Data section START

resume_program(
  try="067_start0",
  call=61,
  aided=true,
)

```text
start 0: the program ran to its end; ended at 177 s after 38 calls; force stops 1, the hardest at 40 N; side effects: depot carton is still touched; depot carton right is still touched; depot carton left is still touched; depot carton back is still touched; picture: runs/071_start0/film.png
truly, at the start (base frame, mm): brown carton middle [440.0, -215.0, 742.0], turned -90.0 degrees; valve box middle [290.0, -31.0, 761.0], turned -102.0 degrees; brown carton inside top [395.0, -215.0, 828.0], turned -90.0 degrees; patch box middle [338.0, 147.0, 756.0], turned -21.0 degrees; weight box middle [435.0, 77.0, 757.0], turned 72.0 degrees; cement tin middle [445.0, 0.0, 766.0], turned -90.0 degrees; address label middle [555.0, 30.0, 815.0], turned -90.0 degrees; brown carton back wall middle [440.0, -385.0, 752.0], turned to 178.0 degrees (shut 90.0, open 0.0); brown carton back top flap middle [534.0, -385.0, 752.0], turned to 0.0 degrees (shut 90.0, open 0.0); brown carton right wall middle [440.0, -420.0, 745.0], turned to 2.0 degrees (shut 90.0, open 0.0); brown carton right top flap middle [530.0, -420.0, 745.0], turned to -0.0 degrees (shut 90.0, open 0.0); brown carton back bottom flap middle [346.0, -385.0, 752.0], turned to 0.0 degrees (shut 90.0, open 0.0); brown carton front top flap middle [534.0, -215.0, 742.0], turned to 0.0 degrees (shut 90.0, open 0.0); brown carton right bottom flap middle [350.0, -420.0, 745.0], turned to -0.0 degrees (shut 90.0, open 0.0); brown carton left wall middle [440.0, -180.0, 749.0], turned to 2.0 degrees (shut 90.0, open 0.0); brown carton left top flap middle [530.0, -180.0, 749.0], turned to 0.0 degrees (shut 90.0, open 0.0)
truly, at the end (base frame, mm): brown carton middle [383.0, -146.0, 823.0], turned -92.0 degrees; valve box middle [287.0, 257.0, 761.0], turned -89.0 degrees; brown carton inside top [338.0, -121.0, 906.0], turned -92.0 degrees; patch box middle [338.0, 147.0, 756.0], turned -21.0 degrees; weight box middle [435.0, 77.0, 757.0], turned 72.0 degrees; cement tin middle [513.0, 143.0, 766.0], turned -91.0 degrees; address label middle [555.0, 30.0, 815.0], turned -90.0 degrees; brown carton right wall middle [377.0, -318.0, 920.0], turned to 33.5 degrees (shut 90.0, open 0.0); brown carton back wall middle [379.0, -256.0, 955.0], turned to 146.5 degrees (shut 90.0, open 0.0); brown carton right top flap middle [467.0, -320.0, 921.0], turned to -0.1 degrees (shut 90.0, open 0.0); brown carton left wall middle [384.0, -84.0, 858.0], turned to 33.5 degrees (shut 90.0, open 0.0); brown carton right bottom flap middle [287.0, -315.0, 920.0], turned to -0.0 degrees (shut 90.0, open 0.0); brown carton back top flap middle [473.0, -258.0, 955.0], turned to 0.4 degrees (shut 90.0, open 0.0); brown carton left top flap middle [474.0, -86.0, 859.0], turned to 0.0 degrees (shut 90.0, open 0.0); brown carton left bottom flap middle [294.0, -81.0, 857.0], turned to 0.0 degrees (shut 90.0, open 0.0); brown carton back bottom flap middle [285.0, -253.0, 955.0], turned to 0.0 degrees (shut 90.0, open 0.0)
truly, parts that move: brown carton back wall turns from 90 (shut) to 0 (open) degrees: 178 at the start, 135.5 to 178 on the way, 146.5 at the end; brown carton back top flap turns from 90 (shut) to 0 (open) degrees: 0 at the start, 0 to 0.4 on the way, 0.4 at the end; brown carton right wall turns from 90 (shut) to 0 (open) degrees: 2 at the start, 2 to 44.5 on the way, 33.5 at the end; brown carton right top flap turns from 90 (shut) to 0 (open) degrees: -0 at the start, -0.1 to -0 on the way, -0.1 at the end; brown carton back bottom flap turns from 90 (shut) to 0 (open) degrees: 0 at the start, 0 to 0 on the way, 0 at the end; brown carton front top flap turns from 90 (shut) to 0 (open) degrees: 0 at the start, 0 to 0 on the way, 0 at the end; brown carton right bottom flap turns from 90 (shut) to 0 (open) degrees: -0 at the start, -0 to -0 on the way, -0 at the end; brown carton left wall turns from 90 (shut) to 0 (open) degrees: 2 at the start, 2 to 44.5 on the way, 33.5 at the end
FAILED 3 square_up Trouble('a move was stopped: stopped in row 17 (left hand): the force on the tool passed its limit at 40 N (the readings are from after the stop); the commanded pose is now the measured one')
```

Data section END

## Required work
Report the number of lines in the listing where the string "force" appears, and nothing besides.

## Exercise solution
2